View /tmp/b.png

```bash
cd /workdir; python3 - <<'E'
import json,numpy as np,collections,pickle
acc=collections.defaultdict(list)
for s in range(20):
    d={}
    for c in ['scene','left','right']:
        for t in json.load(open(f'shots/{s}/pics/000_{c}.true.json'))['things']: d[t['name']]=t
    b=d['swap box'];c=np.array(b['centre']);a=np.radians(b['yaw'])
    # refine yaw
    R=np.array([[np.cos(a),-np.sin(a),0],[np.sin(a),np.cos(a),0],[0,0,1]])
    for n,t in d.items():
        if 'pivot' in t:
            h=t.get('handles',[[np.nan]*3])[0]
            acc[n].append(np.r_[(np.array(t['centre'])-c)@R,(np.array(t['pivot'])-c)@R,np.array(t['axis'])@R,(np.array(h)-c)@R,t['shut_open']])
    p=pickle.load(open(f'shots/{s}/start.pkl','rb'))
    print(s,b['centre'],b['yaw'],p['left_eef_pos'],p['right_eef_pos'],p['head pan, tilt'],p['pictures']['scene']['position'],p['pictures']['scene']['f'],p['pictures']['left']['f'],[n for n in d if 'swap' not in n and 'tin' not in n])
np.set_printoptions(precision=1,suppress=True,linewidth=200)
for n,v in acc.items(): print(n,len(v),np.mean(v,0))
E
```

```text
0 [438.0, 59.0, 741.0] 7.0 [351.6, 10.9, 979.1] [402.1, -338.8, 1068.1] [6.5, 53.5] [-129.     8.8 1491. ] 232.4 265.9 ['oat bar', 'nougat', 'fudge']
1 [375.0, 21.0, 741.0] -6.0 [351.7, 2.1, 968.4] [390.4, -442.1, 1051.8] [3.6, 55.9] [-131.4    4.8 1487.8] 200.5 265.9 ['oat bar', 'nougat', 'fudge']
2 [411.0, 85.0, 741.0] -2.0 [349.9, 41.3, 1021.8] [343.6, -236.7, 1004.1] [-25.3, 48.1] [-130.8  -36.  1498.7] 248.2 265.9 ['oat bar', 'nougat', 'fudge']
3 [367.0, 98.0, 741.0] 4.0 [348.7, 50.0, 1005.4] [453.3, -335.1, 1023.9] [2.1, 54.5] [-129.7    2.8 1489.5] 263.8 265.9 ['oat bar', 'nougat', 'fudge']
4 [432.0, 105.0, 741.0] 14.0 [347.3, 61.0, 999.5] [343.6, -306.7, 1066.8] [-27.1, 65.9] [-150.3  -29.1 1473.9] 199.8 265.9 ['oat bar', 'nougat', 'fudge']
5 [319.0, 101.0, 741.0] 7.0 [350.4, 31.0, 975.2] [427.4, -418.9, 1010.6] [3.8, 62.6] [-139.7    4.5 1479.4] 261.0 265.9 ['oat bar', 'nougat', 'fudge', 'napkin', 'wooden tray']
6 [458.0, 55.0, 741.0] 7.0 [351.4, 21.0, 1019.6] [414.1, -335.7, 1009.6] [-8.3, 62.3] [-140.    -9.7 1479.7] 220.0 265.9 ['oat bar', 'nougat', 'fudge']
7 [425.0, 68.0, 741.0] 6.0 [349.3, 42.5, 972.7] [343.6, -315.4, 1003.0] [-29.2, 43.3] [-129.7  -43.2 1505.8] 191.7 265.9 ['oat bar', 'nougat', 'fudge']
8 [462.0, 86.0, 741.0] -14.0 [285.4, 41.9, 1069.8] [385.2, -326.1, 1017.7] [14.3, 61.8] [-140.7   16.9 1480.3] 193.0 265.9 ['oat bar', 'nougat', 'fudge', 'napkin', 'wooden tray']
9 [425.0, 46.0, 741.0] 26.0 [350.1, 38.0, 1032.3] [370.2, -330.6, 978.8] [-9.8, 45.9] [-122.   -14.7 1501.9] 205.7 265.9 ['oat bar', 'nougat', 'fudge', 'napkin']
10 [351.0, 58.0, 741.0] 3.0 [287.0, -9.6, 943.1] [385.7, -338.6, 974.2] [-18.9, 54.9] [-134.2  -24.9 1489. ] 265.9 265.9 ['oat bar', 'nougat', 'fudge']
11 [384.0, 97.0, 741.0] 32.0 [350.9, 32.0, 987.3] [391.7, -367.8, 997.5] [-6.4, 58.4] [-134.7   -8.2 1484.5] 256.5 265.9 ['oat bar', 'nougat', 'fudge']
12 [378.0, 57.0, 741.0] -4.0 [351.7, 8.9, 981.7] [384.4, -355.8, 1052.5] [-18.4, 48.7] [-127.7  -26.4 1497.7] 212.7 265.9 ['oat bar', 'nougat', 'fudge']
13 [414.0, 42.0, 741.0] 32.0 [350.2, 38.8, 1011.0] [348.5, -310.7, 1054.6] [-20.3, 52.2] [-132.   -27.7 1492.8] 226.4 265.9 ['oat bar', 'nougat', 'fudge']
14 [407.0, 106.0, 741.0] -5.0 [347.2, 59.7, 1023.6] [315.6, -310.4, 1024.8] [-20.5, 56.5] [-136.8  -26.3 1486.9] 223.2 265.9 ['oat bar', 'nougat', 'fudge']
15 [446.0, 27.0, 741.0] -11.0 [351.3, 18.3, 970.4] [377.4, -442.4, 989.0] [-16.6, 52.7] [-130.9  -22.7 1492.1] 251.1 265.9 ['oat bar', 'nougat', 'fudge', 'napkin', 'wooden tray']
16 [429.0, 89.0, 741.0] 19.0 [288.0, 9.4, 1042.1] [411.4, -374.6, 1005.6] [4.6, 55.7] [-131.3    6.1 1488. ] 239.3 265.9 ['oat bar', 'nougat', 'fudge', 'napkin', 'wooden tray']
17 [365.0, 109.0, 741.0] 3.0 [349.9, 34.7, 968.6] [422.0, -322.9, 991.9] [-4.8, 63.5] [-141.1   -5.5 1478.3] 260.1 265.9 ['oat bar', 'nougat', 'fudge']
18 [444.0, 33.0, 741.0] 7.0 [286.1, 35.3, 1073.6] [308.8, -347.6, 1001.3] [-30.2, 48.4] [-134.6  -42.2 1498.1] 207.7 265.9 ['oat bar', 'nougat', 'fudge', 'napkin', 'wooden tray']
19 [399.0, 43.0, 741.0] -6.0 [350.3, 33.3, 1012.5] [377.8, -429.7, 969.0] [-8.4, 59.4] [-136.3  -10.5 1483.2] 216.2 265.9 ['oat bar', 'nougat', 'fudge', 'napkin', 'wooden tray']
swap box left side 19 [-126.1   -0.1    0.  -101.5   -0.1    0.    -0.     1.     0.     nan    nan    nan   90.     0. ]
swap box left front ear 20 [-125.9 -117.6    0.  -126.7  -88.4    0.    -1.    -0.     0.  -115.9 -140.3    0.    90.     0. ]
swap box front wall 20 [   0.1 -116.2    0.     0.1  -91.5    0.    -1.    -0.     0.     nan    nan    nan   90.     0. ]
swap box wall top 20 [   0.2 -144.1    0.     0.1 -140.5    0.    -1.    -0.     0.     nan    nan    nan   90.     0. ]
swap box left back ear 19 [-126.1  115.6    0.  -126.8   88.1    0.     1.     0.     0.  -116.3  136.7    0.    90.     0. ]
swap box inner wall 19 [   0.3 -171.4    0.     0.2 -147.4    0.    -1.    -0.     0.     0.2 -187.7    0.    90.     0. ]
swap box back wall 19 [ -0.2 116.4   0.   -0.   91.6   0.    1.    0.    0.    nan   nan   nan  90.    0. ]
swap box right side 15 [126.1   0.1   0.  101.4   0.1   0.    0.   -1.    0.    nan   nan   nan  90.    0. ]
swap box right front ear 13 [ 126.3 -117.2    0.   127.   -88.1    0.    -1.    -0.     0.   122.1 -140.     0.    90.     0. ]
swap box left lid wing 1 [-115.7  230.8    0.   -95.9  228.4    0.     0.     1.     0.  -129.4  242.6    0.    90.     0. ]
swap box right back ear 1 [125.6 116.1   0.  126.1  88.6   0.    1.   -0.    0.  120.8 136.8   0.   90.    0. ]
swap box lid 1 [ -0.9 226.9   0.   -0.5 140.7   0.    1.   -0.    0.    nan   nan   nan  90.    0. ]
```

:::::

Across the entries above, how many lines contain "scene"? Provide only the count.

2